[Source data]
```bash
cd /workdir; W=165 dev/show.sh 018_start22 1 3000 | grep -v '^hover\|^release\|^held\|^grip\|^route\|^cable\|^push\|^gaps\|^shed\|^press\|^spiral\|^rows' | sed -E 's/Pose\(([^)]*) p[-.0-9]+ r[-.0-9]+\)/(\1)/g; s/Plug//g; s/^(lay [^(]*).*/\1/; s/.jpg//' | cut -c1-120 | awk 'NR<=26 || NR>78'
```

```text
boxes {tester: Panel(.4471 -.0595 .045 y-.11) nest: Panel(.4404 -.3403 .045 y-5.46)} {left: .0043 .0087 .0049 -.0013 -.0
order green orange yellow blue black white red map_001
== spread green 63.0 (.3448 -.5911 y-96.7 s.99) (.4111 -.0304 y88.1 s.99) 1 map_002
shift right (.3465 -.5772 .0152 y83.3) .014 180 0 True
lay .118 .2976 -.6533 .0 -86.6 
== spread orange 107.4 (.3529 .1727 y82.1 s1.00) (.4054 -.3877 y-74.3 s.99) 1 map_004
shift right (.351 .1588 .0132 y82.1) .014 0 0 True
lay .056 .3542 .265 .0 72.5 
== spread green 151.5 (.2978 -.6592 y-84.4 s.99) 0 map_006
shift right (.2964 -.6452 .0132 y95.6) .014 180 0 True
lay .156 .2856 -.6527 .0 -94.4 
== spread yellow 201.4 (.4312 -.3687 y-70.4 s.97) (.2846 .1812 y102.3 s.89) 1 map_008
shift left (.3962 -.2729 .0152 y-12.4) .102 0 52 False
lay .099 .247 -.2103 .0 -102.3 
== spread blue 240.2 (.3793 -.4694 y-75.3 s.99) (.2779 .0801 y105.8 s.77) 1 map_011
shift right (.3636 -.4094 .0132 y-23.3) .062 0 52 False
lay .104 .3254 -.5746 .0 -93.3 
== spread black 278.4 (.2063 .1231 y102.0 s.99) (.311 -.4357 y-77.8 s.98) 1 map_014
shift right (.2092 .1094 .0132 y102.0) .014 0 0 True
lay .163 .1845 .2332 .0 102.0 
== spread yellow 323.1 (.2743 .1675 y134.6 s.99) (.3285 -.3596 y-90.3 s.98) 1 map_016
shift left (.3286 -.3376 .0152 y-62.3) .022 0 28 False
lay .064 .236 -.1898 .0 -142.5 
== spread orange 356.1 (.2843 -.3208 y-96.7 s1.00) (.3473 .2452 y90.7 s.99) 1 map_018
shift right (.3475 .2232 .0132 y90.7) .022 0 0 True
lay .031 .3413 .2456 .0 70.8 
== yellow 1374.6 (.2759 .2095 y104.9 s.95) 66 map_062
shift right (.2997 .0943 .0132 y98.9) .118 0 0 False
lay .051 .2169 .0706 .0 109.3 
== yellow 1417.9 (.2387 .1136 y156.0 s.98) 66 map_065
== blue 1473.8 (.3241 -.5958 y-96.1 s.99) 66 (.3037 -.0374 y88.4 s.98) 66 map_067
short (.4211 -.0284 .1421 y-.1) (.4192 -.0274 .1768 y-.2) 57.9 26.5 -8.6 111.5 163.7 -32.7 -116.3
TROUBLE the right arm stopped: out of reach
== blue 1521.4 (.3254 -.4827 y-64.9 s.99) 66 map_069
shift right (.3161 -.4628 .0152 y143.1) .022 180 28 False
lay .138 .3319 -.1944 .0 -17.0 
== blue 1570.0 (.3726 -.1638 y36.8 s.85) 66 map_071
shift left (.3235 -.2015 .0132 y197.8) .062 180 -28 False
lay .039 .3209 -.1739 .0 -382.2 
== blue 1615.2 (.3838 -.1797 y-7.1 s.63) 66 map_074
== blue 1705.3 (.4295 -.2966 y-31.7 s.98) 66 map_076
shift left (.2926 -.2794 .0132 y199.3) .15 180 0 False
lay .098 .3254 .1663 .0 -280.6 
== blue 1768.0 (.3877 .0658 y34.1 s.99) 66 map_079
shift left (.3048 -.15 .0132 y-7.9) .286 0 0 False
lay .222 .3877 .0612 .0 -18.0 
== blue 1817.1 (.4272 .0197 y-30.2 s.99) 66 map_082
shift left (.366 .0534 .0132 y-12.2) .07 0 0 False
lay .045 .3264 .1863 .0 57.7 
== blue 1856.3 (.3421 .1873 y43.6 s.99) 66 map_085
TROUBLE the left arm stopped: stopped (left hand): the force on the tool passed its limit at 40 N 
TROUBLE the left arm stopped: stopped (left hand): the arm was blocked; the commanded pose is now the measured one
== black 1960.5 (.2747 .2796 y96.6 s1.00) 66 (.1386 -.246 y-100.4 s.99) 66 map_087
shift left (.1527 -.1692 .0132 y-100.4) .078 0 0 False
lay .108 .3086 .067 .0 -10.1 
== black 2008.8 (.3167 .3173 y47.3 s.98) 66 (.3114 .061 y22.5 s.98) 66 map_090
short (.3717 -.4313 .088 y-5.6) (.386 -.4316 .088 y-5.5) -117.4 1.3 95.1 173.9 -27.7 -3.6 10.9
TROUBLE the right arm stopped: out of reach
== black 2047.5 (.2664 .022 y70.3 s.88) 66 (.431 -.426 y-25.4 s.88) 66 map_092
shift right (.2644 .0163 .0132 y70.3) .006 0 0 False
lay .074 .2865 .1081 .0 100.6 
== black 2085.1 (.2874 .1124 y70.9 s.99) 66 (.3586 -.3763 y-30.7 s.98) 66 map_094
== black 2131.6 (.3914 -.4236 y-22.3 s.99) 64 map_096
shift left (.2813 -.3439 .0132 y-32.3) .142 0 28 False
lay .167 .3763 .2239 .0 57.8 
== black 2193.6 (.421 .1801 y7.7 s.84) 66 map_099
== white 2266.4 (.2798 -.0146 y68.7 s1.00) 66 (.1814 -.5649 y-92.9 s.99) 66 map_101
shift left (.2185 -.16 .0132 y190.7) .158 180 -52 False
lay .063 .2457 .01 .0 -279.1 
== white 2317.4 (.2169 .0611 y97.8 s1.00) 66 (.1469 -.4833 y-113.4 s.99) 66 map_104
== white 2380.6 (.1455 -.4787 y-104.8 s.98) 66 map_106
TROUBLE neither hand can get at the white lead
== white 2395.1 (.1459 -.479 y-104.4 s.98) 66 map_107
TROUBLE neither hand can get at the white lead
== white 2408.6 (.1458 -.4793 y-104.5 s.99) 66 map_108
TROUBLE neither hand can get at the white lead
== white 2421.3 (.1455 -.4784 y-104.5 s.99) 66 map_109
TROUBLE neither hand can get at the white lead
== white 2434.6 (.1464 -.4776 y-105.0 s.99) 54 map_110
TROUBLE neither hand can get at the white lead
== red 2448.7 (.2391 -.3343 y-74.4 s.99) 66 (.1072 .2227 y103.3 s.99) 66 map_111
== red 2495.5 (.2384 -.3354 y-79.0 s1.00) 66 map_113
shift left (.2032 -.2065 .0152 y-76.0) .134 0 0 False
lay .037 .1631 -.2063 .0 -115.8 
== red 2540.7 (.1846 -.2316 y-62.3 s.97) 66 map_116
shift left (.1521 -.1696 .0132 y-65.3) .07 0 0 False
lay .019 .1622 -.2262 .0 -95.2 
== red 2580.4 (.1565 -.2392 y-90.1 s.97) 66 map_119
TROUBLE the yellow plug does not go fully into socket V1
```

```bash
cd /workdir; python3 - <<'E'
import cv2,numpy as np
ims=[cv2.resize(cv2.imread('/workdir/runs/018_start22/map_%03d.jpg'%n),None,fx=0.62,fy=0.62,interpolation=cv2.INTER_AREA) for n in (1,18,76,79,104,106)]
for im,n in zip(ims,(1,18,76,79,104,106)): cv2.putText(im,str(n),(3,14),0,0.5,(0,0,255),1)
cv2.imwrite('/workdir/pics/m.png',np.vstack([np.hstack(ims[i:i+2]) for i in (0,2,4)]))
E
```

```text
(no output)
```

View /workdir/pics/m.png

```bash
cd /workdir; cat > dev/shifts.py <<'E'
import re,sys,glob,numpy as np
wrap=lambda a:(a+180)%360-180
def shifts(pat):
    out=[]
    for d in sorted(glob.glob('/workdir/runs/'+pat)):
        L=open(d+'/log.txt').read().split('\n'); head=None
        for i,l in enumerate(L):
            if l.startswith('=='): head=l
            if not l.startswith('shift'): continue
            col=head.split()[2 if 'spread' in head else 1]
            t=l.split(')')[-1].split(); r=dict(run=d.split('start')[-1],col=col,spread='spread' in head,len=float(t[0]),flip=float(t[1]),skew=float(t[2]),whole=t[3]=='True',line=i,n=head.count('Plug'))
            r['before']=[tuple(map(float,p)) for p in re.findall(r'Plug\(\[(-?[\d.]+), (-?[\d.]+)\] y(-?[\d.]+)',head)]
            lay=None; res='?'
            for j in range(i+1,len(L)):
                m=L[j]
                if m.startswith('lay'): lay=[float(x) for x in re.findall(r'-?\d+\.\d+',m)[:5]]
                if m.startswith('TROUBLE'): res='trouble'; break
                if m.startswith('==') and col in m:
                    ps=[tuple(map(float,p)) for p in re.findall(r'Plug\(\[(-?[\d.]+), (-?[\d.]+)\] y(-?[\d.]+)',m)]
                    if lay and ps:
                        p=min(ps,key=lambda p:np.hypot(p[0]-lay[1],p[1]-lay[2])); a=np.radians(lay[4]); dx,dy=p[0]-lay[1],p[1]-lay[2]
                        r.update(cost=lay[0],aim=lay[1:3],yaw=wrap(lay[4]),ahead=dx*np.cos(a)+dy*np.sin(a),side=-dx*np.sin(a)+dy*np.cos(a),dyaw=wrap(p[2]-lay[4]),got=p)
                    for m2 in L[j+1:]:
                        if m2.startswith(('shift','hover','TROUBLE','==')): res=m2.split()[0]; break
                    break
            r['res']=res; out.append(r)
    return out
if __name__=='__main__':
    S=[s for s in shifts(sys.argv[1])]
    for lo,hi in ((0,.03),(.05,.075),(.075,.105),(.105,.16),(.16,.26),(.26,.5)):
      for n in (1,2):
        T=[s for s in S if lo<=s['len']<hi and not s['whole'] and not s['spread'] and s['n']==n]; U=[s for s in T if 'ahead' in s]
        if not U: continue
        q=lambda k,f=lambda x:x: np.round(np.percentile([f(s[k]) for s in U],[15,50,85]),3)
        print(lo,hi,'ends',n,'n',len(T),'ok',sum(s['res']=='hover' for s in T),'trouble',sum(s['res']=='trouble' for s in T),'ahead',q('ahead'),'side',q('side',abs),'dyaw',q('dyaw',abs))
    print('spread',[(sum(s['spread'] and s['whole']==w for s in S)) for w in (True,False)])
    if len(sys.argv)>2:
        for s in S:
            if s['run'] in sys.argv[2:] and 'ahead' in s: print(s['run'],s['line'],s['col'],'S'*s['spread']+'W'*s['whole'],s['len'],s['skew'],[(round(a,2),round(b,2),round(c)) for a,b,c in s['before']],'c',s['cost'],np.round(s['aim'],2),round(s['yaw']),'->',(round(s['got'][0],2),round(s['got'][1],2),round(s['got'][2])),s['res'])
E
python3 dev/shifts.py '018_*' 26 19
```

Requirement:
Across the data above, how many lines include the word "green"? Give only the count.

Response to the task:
3